When the fields are bare and hard with frost and the woods are free of nettles and light is clear through open treetops, it is the best time for hiking. A couple of weeks ago at Valley Forge Park I walked through the first snow of the season, feeling small in a white and black landscape. The wind and cold and the wide spaces whittled down my worries and questions about my changing life.

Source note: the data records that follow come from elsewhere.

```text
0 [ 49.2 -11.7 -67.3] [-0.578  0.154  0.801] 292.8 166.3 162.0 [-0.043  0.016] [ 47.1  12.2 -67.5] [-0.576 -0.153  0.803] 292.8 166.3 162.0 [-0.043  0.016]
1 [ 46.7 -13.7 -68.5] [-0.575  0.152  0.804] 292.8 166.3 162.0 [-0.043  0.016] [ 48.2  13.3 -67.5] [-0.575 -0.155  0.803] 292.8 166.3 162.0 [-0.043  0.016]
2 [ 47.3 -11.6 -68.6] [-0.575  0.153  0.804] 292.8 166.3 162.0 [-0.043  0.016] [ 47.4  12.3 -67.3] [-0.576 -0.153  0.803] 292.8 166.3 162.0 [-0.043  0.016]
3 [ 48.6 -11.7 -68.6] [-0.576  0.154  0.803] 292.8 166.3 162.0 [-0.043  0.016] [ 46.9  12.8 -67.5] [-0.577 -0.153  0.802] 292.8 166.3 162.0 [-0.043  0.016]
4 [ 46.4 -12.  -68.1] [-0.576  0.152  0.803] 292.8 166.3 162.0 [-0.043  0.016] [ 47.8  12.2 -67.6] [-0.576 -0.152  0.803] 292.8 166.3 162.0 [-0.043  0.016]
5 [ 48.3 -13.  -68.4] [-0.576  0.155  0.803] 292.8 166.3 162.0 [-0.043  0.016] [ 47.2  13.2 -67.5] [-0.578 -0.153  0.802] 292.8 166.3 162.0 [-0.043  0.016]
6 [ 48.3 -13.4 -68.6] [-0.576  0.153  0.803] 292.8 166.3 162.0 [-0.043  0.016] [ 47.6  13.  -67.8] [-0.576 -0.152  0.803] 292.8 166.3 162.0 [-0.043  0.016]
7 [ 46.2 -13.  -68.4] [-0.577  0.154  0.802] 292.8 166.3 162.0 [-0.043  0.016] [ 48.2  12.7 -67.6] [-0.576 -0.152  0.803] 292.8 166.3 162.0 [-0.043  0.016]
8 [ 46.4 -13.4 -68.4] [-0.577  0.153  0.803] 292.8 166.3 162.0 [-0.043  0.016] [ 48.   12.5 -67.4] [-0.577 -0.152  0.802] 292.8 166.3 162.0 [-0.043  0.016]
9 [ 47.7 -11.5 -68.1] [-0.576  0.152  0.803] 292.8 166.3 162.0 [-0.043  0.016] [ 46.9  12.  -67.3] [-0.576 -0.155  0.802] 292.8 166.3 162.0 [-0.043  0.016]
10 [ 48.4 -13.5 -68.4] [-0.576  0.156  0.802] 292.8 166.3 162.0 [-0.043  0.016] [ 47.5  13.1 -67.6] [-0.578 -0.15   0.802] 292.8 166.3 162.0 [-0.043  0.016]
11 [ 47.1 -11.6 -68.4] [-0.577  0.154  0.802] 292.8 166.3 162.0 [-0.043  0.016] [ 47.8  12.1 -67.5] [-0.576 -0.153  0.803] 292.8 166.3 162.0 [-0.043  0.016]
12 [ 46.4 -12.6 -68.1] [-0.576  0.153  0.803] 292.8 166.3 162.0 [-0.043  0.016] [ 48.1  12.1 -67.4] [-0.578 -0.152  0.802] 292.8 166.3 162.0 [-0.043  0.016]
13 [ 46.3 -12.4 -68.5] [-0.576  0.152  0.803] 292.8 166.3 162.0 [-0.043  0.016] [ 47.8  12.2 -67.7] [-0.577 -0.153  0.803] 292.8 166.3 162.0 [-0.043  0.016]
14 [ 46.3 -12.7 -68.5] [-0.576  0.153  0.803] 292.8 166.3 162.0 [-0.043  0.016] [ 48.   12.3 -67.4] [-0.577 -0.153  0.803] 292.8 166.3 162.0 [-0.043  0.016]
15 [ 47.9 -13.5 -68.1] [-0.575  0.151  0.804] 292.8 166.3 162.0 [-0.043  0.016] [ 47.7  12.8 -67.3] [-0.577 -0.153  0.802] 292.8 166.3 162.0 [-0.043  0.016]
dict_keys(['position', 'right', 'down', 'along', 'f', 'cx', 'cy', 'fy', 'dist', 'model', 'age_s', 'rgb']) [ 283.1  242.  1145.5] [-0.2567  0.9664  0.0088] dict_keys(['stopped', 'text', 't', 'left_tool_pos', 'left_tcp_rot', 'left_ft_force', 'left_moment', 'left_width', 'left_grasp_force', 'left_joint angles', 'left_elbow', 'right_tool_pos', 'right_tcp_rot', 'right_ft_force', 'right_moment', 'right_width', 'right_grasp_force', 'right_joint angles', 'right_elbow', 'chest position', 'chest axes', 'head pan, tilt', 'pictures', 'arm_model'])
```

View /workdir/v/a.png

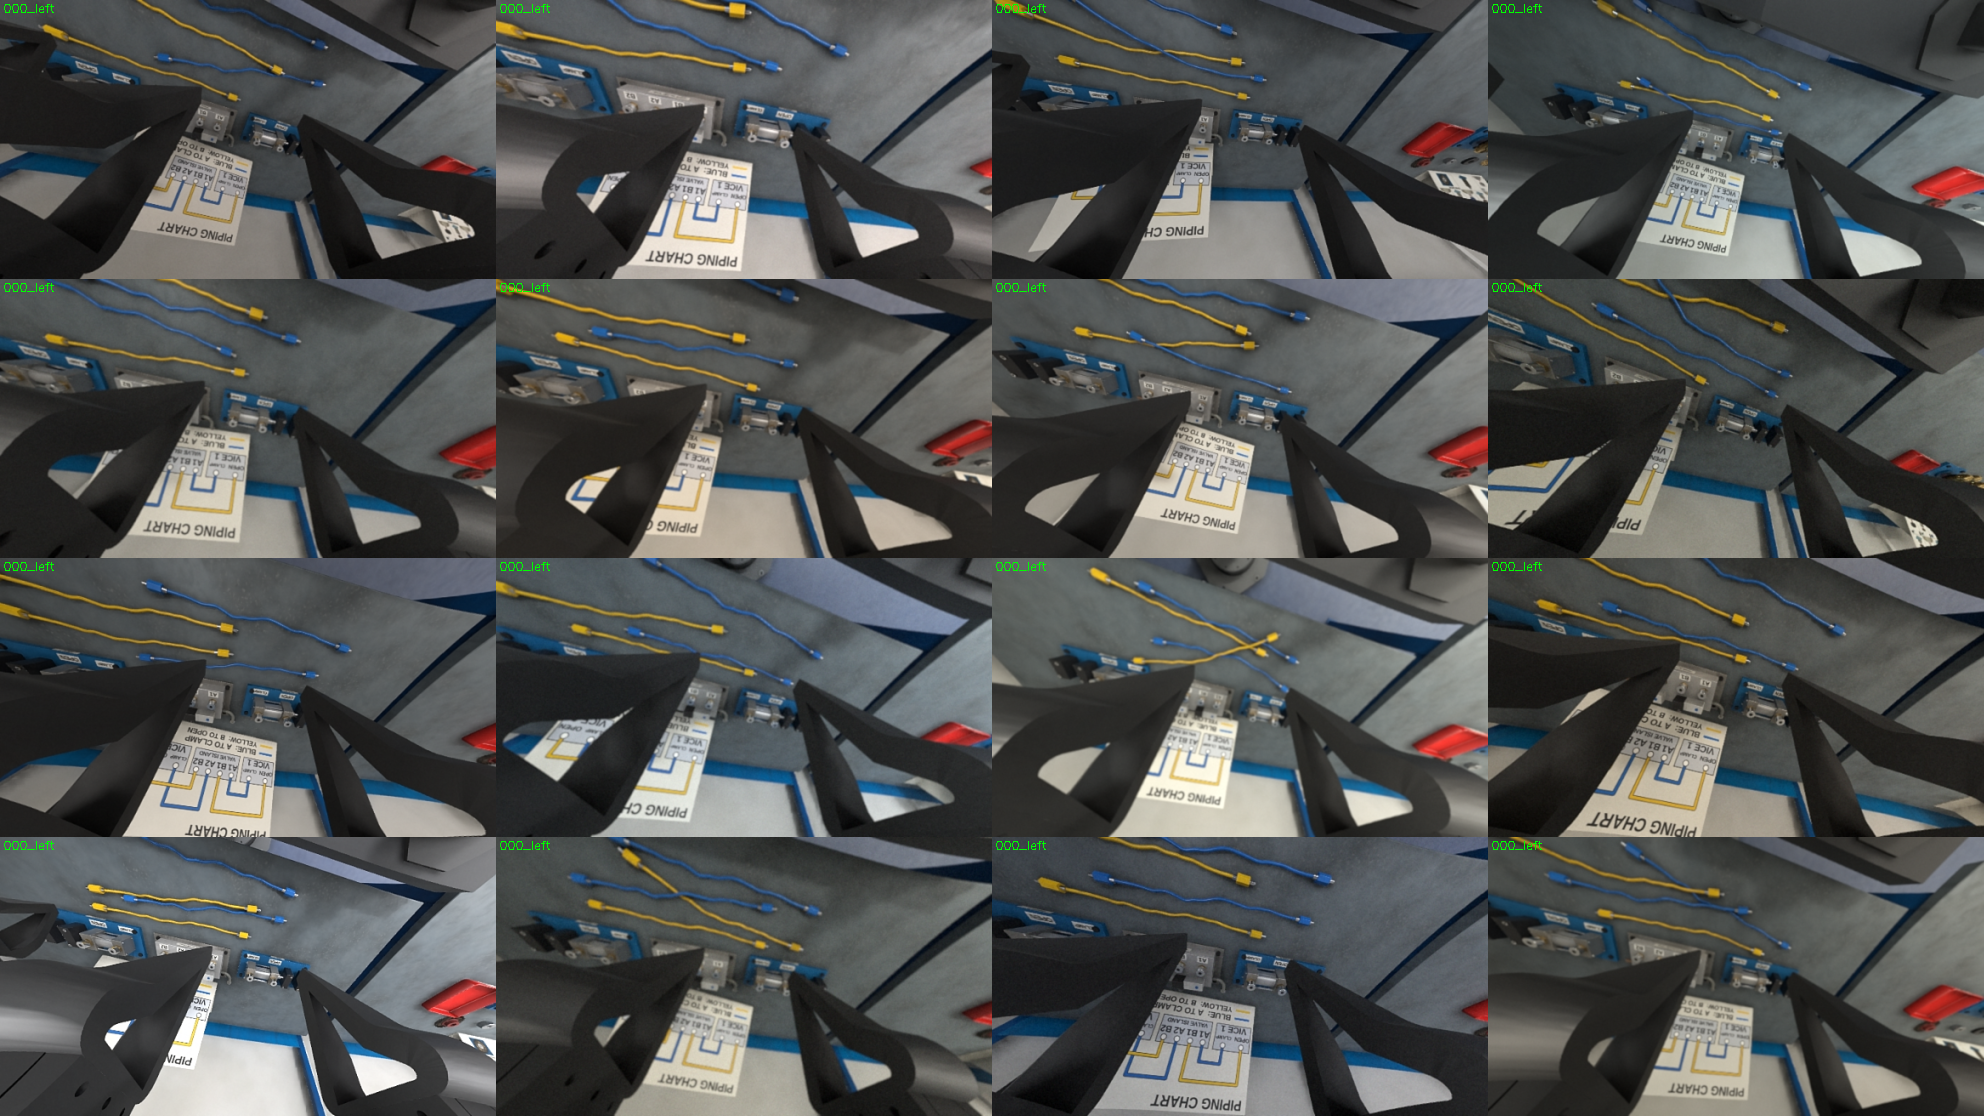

My sister asked later if there were ghosts, and at first I answered that our father always hikes with me. Then I realized she meant the freezing and dying soldiers of the American Revolution. So many wasted lives in wars, such an inefficient way to solve problems. Yet if they had not fought we wouldn't be here today. These ghosts were mostly trying to survive; I suspect that ideals aren't much comfort in the face of pain and death. It's hard to imagine the fear and chaos that was in this well kept park where people come to run and exercise their dogs.

I like to leave the paths and strike out over the fields. Our father hated trails and hated returning by the same way he had come. We followed him at our peril, ready for branches and thorns to snap back at us, taking pride in keeping pace with him. His most perilous hikes-"swamp hopping" with his teacher buddies-we never got to share. He did his duty his whole life, supporting the family; he needed the times of danger and adventure.

My friend Mary and I did a young girls' version of those hikes, in the woods on her family's farm. In summer the nettles were six feet high, but in winter and fall the woods were ours, creek and fallen trees and swampy cornfields. We couldn't really get lost-you'd come upon a road or neighboring field eventually- but it felt large to us, and we were on our own, dealing with obstacles, getting scratched and happily filthy. It has stood us well to know what we can overcome.

When Dad was finally free of responsibilities, he didn't get much time before the Parkinson's diagnosis.Still and sadly, he always had the urge to move. I appreciate every chance I have to stride out somewhere in the kind of rough terrain that doesn't allow me to think tangled thoughts. I have to pay attention to each footstep, feel the roots and the earth.